Topics: Relationships

“A house divided against itself cannot stand.” I believe the government cannot endure permanently half slave and half free. I do not expect the Union to be dissolved — I do not expect the house to fall — but I do expect it will cease to be divided. It will become all one thing or all the other.

 

Abraham Lincoln, 1858

We all remember this quote – well, at least the first line.

It was actually attributed to Jesus, but Lincoln made the phrase famous when he garnered the rhetoric of the New Testament to capture the hearts and minds of the Illinois State Legislature, and, probably purposefully, people around the country in his unsuccessful bid for the senate against Stephen Douglas.   Why does Lincoln come to mind when we hear this sentiment?  Because he used the metaphor of a divided house to strategically move our nation toward a united front against slavery.
Lincoln tried to make the choice simple.

Leaders and politicians often make sweeping pronouncements, largely through hyperbole, in the spirit of elevating and drawing attention to a major issue. I’m not sure if Lincoln would have tweeted this had he been alive today, but you get the point.  Politicians want to force discussion.  That’s how we move forward – by discussing the issues and deciding how we feel about them.

But I am going to wade into the treacherous waters of taking issue with honest Abe.

Don’t get me wrong. I am a huge fan of Lincoln, and with good reason.  He saved the union.
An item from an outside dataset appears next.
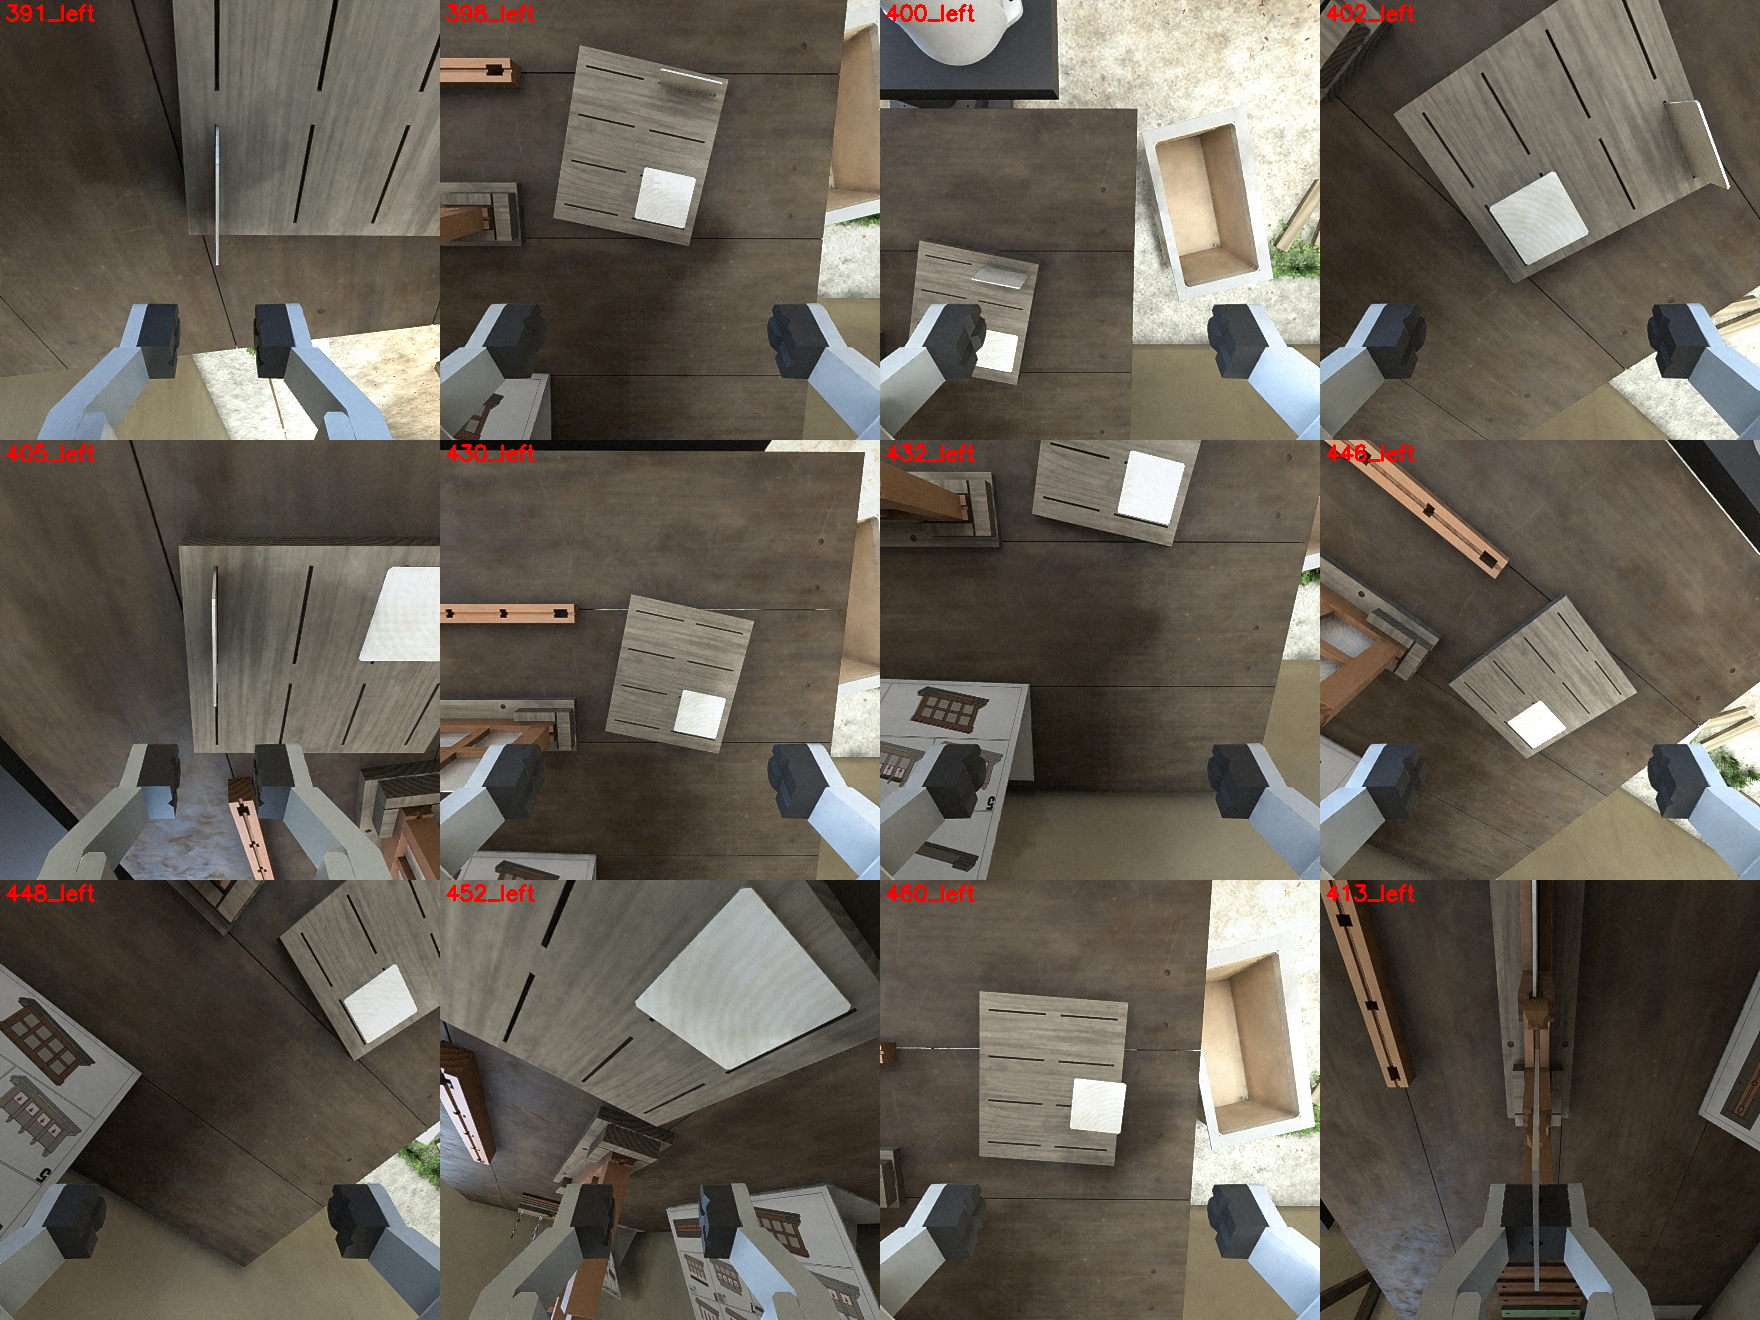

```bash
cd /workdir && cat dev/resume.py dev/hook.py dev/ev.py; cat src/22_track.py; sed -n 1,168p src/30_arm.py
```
He was one of our greatest leaders and remains an inspiration to which we aspire even today.

It’s just that I don’t think that over-simplifying every issue into “I agree” or “I don’t agree” is going to work that well as millions of American prepare to confront their own divided houses when the holidays converge with the most divisive election in recent history.

The fact is that many of us live in families that are deeply divided.  Those divisions are not likely to be resolved (nor should they, necessarily) as we muscle through our winter-time breaks.

Our homes can stand despite differences.  In fact, we’ve been doing this for thousands of years. Families have been tolerating differences since families have been families.  Any parent of a teenager know this.

How do we tolerate these differences under the same roof?  By first looking at what we all have in common.

We all want to be heard. 

We all want others to understand and appreciate our aspirations, ideals, and our suffering. 

And, if you’ll permit me to get into the weeds:

We all want decent paying jobs, an end to economic disparity, equality under the law and a healthier planet.  With regard to politics, we want leaders who can command respect and make us proud. 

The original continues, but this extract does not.